‘Ndrangheta, sequestrati beni per 6 milioni a Rosario Barbaro, boss di Platì

(ANSA) – REGGIO CALABRIA – Beni per sei milioni di euro sono stati sequestrati al boss Rosario Barbaro, di 84 anni, ritenuto il capostipite dell’omonima cosca di Platì.

Al termine delle indagini patrimoniali eseguite dalla Direzione investigativa antimafia, il provvedimento è stato emesso dalla sezione Misure di prevenzione del Tribunale di Reggio Calabria su proposta del procuratore Giuseppe Lombardo e del direttore della Dia.
Titolare di fatto di numerosi fabbricati, terreni ed importanti attività commerciali, secondo gli inquirenti, Barbaro, detto “Rosi da Massara”, riveste un ruolo apicale all’interno di una famiglia di ‘ndrangheta di Platì la cui attività si estende su tutto il territorio nazionale, nonché all’estero.

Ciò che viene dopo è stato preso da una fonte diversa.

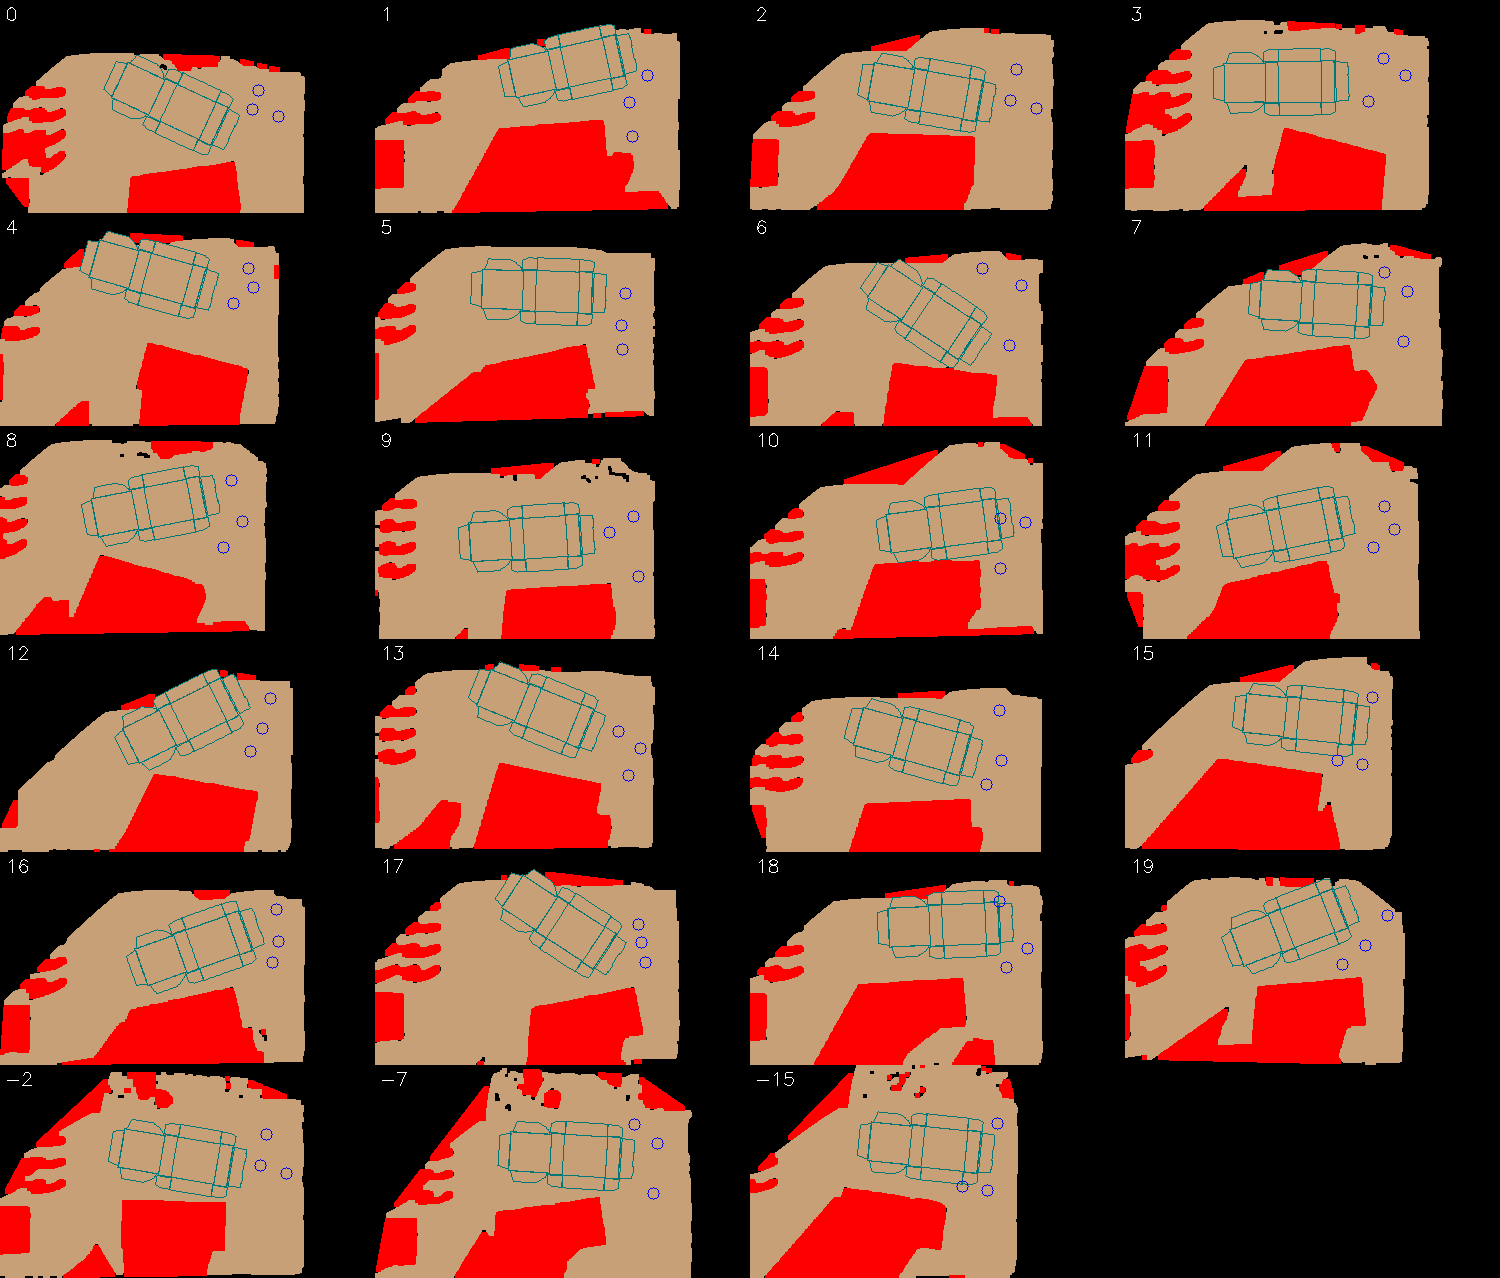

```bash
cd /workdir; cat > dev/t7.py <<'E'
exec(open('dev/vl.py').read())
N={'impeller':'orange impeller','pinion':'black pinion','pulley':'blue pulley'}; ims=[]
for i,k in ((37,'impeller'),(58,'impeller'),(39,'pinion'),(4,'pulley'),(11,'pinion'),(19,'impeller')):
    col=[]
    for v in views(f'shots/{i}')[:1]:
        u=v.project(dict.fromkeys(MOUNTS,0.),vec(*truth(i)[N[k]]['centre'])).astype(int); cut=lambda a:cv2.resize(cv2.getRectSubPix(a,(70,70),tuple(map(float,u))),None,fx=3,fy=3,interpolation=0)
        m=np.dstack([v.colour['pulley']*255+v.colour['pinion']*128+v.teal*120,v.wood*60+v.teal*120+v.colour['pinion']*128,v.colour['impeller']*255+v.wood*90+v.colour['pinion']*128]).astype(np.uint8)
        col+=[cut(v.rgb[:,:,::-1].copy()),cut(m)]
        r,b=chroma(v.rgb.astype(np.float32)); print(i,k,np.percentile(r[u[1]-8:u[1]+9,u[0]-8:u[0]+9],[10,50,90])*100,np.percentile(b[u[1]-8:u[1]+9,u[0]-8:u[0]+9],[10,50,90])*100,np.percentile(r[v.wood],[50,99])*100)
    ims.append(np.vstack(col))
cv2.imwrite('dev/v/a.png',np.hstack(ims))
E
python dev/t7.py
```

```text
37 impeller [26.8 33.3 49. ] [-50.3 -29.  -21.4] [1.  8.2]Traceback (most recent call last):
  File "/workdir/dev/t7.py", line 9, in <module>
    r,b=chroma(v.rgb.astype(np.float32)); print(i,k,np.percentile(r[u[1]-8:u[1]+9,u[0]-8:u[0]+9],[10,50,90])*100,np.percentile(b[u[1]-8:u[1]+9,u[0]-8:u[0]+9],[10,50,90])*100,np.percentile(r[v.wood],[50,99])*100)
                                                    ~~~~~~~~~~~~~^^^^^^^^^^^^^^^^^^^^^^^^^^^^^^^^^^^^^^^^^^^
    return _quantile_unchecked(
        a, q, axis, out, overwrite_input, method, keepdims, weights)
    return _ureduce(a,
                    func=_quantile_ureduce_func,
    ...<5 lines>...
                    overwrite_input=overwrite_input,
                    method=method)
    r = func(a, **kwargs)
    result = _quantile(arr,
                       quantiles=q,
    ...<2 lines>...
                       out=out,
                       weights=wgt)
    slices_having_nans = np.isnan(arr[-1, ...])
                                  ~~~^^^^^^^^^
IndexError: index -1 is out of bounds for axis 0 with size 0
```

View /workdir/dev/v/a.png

La sua figura criminale è stata oggetto di svariate operazioni di polizia giudiziaria che hanno interessato il versante ionico della provincia reggina. In particolare, Rosario Barbaro è stato coinvolto nelle operazioni “Reale”, “Marine”, “Mandamento Ionico” e “Saggezza” e condannato per associazione a delinquere di stampo mafioso.
Le indagini condotte dagli investigatori del Centro operativo Dia di Reggio Calabria guidati dal colonnello Mario Intelisano hanno consentito di ricostruire le acquisizioni patrimoniali del boss sin dall’anno 1961, e di individuare il patrimonio direttamente e indirettamente nella disponibilità di Barbaro, il cui valore sarebbe risultato sproporzionato rispetto alla sua capacità reddituale.
Da qui il sequestro disposto dal Tribunale che ha riguardato cinque società comprensive dell’intero patrimonio aziendale, di cui tre ditte individuali operanti nel settore agricolo, un circolo privato e un’attività di ristorazione. Si tratta di un locale dove, stando agli inquirenti e alla cronaca giornalistica, sono stati celebrati matrimoni di significativo interesse criminale tra appartenenti ad importanti e storiche famiglie di ‘ndrangheta. Matrimoni dove sarebbero state conferite anche nomine alle più alte cariche dell’organizzazione criminale in senso unitario.
Oltre alle disponibilità finanziarie, sono stati sequestrati 14 immobili e 40 appezzamenti di terreno nella provincia di Reggio Calabria.

CHI E’ ROSARIO BARBARO

E’ Rosario Barbaro, 84 anni, patriarca della famiglia detta «i nigri», cugino di primo grado degli omonimi soprannominati i “Castàni” e i “Pillari” il destinatario del sequestro di beni per 6 milioni di euro eseguito stamani dalla Dia di Reggio Calabria.

Barbaro ha attraversato la storia della ‘ndrangheta, in Calabria e fuori dalla Calabria, a partire dagli anni ’60. Il suo nome emerge in decine di informazioni di polizia giudiziaria e di inchieste di varie Procure della Repubblica. «Decisionista, scaltro e di elevate relazioni istituzionali», come lo descrivono fonti investigative, Rosario Barbaro, in particolare, è riuscito a salvare il suo potere per oltre 50 anni, mediando tra le potenti ‘ndrine platiesi, ma dimostrandosi anche risoluto.

Gli inquirenti lo hanno indicato, tra gli altri episodi, per avere dato l’assenso all’omicidio di Pasquale Marando, astro nascente della ‘ndrangheta di Platì, assassinato in Piemonte da propri congiunti, personaggio che stava tentando di scardinare i delicati equilibri delle potenti famiglie di Platì e di mettere in discussione il potere di “Rosi” Barbaro, la cui famiglia aveva costituito un potentissimo cartello, alleandosi con i Papalia, tutt’ora operativo, per il controllo dei traffici internazionali di stupefacenti e per gli appalti pubblici in tutto il Nord Italia.

Di umili origini, con l’infanzia passata tra i calanchi aspromontani del versante Jonico reggino a badare i greggi di capre, Rosario Barbaro, già nel 1965 si era fatto un nome tra le giovani leve della ‘ndrangheta per le sue qualità criminali, tanto da diventare punto di riferimento per il mantenimento dei sempre precari equilibri all’interno della ‘ndrangheta calabrese e nelle sue diramazioni in Canada, Australia e nel resto d’Europa. Nonostante l’età avanzata, Rosario Barbaro era sottoposto a continui controlli da parte delle forze dell’ordine e della magistratura, fino all’odierno sequestro di beni da parte del Tribunale delle Misure di Prevenzione, su richiesta della Procura distrettuale antimafia, diretta temporaneamente da Giuseppe Lombardo.